The result is that both average ECShous-inc and its upper variation thresholds are nearly stable on the decadal and century scale. Therefore, given sufficient time, real energy prices evolution is nearly fully offset by the evolution of energy intensity via “minus one” phenomenon. Like Newton’s third law goes, for every action (real price growth) there is an equal and opposite reaction (energy intensity decline). And this action/reaction balance keeps the ECShous-inc nearly constant with a possible weak dominance of energy intensity decline in the long-term. Energy efficiency improvements allow it to mitigate demand for more expensive, better quality energy services, and to keep energy costs within the affordability limits. For the poor, energy efficiency allows for a better indoor comfort (rising from the survival to a normal level) at the same cost.

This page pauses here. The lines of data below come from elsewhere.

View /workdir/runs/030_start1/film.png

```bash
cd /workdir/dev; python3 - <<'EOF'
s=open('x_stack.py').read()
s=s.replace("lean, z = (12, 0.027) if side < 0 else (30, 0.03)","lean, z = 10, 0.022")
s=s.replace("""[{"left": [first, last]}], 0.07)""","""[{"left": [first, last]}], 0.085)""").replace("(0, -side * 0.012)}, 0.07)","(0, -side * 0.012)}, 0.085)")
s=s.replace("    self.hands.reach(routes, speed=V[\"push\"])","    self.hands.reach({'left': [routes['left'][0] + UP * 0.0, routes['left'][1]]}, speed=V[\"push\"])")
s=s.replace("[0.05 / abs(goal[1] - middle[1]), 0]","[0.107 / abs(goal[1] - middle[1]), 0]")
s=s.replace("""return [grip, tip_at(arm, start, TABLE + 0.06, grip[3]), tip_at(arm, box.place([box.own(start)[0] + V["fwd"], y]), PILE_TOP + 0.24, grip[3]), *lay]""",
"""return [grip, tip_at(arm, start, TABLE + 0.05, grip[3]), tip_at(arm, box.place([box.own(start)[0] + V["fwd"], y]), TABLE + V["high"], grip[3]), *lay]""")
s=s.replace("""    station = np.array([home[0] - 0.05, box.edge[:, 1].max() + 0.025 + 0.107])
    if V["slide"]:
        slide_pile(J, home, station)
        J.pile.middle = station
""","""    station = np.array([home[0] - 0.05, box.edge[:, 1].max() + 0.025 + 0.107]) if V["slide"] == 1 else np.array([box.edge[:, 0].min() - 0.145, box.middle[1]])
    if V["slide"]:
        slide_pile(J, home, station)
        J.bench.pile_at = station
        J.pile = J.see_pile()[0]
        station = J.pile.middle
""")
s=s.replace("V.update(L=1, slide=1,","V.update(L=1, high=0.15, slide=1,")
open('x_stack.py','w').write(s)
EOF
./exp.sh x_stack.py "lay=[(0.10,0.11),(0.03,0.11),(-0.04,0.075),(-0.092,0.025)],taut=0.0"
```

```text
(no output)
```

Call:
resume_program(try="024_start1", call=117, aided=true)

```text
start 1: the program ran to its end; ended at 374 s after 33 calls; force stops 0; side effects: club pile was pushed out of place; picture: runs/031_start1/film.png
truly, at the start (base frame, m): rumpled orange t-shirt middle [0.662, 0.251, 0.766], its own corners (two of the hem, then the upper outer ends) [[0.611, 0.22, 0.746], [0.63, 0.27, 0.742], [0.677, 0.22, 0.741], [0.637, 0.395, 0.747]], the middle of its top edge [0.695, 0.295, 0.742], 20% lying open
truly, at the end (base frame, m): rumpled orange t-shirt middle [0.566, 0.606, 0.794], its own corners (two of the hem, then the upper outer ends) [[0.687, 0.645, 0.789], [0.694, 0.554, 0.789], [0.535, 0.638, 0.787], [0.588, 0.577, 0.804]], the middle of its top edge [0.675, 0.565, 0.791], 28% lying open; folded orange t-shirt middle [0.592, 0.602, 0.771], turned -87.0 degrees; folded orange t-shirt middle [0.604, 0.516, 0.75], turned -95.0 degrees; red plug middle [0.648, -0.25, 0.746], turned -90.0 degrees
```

Bashmakov  shows that for the residential sector studies provide average long-term energy demand to income elasticity of 0.5 (ranging from 0.17 to 1.11), which is very consistent with living space to income elasticity and long-term price elasticity at -0.22 (ranging from -0.11 to -0.5). With long-term Ty/Tp ratio close to 1.5-2.5 according to (2) this fits the conditions under which very long-term energy intensity to real energy price elasticity equals -1.
2.7. The Whole Economy
The above line of thinking described for the housing sector is applicable to other sectors as well. The energy efficiency distribution curves for similar facilities are shaped close for individual dwellings, multifamily buildings, power stations, boilers, cement or steel works [58–60]. They consist of three parts: the first one showing facilities with the best energy efficiency parameters; the middle part, where energy intensity of facilities is steadily rising; and the third part that includes least efficient energy units. The right-hand tail of the distribution (energy intense facilities) is most vulnerable to energy price shocks. ECS distributions are nearly proportional to the energy intensity ones. In different sectors, ECSs vary in narrow ranges, similar across different countries. Each ECSgo-ind additional percent point reduces VASgo -in by 2.7-5%. Thus ECSs growth may result in a complete loss of profits and push energy intense facilities out of business. This limits the upper thresholds levels and keeps the ECSs in separate sectors on the orbit around the “center of gravitation”.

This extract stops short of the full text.